In November of last year I wrote approvingly about Boots No 1 – The Official Revival Bootleg,
a double CD set of outtakes and alternative versions from Gillian Welch’s 1996
album Revival, her much acclaimed
debut recording. In particular I have come to love a song therein called
‘Riverboat Song’, a gently swaying ragtime tune with a hint of blue, about the
river that flows past the singer’s door, a lament for a time when this river, referred
to always as ‘she’, carried far more traffic than it does today and seemed to
have a greater purpose beyond ‘[tumbling] to the sea to find some company’; in
truth it’s a rather melancholy song of sympathy for the barren times on which her
treasured river seems now to have fallen.

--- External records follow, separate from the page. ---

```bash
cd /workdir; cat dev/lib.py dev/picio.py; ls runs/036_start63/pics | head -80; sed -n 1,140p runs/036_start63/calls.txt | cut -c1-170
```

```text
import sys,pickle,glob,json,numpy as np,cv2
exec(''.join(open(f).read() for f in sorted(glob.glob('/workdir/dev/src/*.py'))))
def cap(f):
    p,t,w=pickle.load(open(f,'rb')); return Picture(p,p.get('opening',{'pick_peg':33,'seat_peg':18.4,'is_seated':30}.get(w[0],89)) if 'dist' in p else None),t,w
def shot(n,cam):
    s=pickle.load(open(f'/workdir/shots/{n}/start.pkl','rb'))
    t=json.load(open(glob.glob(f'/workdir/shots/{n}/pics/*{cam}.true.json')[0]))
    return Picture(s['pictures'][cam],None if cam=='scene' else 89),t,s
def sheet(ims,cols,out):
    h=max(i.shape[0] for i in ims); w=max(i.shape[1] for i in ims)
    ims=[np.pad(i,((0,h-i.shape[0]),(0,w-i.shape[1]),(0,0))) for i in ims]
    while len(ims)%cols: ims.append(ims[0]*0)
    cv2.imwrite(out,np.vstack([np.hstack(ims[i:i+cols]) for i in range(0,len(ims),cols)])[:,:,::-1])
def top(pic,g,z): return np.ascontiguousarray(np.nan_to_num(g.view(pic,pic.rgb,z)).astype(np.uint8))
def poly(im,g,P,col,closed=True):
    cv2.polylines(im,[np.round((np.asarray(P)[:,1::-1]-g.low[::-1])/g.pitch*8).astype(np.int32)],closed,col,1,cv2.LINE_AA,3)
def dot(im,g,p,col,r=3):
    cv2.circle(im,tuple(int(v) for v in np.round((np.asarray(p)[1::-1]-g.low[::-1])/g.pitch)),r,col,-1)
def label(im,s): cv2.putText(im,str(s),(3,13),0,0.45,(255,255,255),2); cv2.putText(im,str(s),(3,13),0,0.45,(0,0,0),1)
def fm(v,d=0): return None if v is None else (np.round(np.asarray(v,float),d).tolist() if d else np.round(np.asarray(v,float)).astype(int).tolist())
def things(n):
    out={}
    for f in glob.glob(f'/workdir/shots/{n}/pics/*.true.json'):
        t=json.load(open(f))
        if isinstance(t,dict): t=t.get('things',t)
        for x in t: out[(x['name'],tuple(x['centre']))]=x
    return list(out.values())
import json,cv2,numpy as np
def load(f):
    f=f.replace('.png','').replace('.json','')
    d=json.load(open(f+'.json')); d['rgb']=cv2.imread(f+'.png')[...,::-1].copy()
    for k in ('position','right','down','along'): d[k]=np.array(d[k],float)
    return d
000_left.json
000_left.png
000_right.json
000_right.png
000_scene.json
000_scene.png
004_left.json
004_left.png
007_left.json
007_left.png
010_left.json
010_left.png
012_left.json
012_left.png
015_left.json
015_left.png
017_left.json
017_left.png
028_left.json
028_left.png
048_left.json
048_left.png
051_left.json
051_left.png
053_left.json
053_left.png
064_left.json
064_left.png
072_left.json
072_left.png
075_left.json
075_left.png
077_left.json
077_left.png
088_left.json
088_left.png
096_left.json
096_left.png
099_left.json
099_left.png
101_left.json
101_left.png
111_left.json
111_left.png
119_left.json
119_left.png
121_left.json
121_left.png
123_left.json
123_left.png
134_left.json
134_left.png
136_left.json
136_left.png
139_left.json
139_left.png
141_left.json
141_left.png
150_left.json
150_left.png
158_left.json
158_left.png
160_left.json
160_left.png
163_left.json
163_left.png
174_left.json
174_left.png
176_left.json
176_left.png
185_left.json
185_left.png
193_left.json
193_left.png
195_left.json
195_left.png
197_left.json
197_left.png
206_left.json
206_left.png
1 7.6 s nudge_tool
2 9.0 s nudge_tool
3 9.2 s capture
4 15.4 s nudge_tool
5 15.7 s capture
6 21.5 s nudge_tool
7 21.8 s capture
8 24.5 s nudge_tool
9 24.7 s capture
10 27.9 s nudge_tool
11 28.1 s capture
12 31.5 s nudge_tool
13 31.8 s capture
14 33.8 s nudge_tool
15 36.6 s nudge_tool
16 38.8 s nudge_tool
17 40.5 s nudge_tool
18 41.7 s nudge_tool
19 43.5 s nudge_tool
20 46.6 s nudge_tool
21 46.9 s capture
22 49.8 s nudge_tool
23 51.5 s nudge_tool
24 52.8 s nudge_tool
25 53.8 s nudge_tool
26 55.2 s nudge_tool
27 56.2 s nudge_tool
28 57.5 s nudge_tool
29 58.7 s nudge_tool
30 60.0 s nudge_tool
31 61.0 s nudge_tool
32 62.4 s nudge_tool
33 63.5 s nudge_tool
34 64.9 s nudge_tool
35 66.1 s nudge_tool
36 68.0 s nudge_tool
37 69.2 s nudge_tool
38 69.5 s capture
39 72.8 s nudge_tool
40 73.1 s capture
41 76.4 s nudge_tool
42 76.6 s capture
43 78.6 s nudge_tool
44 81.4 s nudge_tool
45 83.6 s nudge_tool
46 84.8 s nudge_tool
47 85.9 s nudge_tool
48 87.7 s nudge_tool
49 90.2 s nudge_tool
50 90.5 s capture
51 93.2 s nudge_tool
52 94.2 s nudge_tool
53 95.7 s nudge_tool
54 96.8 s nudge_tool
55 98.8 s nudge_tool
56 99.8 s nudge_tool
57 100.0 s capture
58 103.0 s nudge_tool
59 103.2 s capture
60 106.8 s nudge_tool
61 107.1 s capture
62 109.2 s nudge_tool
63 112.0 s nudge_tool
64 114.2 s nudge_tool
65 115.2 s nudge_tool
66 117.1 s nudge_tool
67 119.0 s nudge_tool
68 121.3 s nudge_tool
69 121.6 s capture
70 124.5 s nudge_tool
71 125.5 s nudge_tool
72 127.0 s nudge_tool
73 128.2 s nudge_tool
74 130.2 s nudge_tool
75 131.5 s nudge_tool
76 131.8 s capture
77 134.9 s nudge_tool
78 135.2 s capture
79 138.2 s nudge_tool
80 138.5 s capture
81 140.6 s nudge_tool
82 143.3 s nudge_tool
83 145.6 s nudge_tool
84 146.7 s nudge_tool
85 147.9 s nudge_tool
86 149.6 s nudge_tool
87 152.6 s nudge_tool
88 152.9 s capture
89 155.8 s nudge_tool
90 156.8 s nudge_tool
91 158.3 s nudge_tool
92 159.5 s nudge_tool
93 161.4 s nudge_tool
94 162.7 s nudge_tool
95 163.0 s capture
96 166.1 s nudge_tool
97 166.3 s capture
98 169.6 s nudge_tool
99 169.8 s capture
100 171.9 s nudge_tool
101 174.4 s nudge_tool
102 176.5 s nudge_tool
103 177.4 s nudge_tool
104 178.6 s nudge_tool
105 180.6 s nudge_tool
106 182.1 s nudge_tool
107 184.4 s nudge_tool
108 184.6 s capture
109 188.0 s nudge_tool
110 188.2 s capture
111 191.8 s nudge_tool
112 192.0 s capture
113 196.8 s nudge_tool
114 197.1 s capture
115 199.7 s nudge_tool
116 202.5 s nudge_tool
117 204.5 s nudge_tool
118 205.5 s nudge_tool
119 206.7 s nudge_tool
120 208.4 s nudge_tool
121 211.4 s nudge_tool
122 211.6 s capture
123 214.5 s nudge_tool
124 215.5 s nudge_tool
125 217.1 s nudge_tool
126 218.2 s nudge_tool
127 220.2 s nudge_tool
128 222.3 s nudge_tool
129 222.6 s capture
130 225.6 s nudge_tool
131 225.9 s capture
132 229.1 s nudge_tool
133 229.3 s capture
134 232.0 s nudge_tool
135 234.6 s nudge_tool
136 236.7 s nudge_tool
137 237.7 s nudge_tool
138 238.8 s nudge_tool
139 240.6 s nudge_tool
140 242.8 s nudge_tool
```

Set to a gorgeous melody that, like
many of Welch and her partner Dave Rawlings’ compositions, sounds as if it
could have been written at any time in the last 100 years, we hear about the
river’s more prosperous era, when a huge cotton crop came floating past, and
when the paddle-steamers – ‘the Mississippi Queen and the Alabama Pearl’ – were
floating dancehalls that rang with the sound of gamblers and Dixieland jazz as they
made their way down to the Gulf of Mexico. After a lovely chorded ragtime
guitar solo, reminiscent of John Fahey at his best, we learn about how the
river flooded ‘in the spring of ’65’, becoming ‘ten miles wide’ and how those
on the banks should have seen it coming because, after all, ‘a woman’s gonna
make a fuss if no one pays her any mind’.
The songs ends where it began, with Welch
serenading her river in spite of everything, ‘the blue old girl travelling
past’, urging this neighbour of hers that she loves so much on its watery way. A
delightful sense of affection towards her river just about prevents the whole piece
from descending into a well of sadness.
Rivers have inspired countless
songwriters over the ages, and in some respects Welch and Rawlings’ ‘Riverboat
Song’ is a grandchild of ‘Ol’ Man River’, from the 1927 musical Showboat, sung most famously and with unfathomable
warmth by the great bass singer and political activist Paul Robeson. While some
songs use a river as a metaphor for overcoming hardship (‘Many Rivers To Cross’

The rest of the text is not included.